Пендерецкий с особой остротой и болью относился к теме холокоста. Он родился и вплоть до юношеской поры проживал в небольшом городке Дэмбица, неподалеку от Освенцима. Окна квартиры, где обитала семья Пендерецких, выходили на ратушную площадь. Именно здесь в 1942 году произошел геноцид еврейского населения. Невзирая на запрет старших, девятилетний Кшиштоф пробрался на чердак и с ужасом наблюдал за ликвидацией еврейского гетто, а потом еще долгие годы переживал в своих снах этот кошмар. Нет ничего удивительного в том, что после успешного композиторского взлета и успехов, произошедших в начале 1960-х, уже в 1963 году наконец нашла выход после пережитого в детстве острейшая экспрессионистская реакция.
Речь о «Бригаде смерти», которая задумывалась как радиоопера, но в итоге получилась получасовая радиопередача для чтеца и магнитной ленты. Источником текста стал подлинный документ – дневник чудом спасшегося из концлагеря подо Львовом молодого еврея Леона Величкера (Leon Wieliczker). Он принадлежал к так называемой Бригаде смерти (Sonderkommando 1005). Жуткие, дикие описания в дневнике Величкера процесса сжигания десятков тысяч трупов были опубликованы в 1946 году Центральной еврейской исторической комиссией (Centralna Žydowska Komisja Historyczna). Литератор Ежи Смотер (Jerzy Smoter) на основе этого дневника приготовил либретто. Его «каталог ужасов» – не плод воображения художника-экспрессиониста, а подлинный документ, не имеющий ничего общего с эпатажем. Хотя сперва и производит именно такое впечатление.

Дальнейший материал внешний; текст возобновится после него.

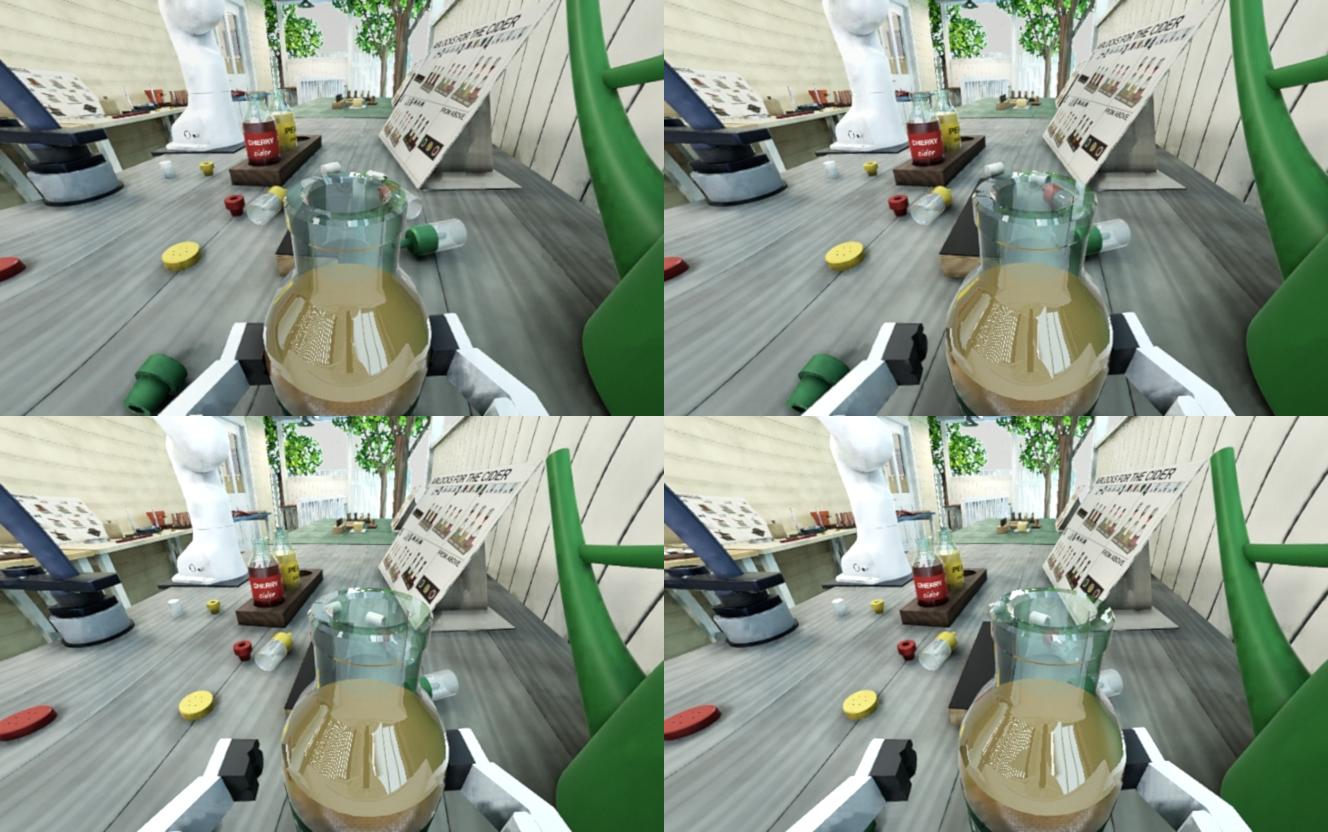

В произведении использован известный в истории экспрессионизма метод: переход натурализма в сферу вселенского зла. Переход этот либо мгновенный, как в «Бригаде» или оратории “Dies irae”, либо постепенный, наращивающий и демонизирующий инфернальные события, затягивающие героя или героев в фатальную, роковую «воронку» (оперы «Люденские демоны», «Черная маска»).
В дневнике Величкера передана страшная деградация человека, поглощаемого кошмаром действительности. Последние строки, выбранные для финала произведения: «…выхватывает ребенка из рук матери. Берет его за ножки и разбивает о дерево. Кровавые останки бросает в огонь». Трагизм существования и самое ужасное – бессилие человека перед бессмысленной жестокостью себе подобных – об этом хотел «кричать» автор радиооперы. Отметим также сходную трактовку образов человеческого насилия – и бессилия перед ними в разных сферах польского искусства и литературы послевоенного времени (живопись А. Врублевского, поэзия и драматургия Т. Ружевича, проза Т. Боровского, театр Е. Гротовского и др.).
Премьера «Бригады смерти» состоялась в январе 1964 года в Варшаве на концерте Польского музыкального издательства (чтец – выдающийся актер Тадеуш Ломницкий (Tadeusz Lomnicki), музыкальное оформление – электронное, созданное в Экспериментальной студии Польского радио. Звуки, сопровождающие чтеца, транслировались из динамиков; два рефлектора проецировали два цвета – мертвенно-голубой и кричаще-красный. «Зрители не знали, как реагировать на ужасы бесстрастного документального текста и агрессивность звуковой электроники, вторгающейся в текст с ничем не ограниченной формой протеста»3. Аплодисментов не было. После гробового молчания люди поднялись и покинули зал.
Обложка книги Леона Величкера «Бригада смерти»
Сразу же после исполнения произведения в прессе завязалась широкая и остронегативная по отношению к автору дискуссия, в которой участвовали самые видные представители искусства и литературы. В ответ на беспощадную критику композитор был вынужден снять это сочинение из своего каталога, однако совершенно был с такой оценкой не согласен. Много позже, в 2012 году, когда я завершала свою монографию о Пендерецком, состоялось мое интервью с ним 28 мая («На пороге 80-летия»)4. Вот цитата оттуда: «Дневник Величкера <…> (который) читать страшно и дико, был переиздан в 2012 году, в 70-ю годовщину трагедии, и в этот же день была исполнена моя опера. <…> Еще одним аргументом в пользу того, что опера имеет право на жизнь, стал факт ее исполнения на <…> “Варшавской осени” 2011 года, где она в конкурсе произведений заняла первое место. Так что, видимо, я был прав»5. В другом интервью, данном М. Томашевскому в начале XXI века, композитор также отстаивает свой экспрессионизм, не соглашаясь с предлагаемой умеренностью выразительных средств: «Несомненно, это произведение воздействует подобно удару по голове, но этого было не избежать»6.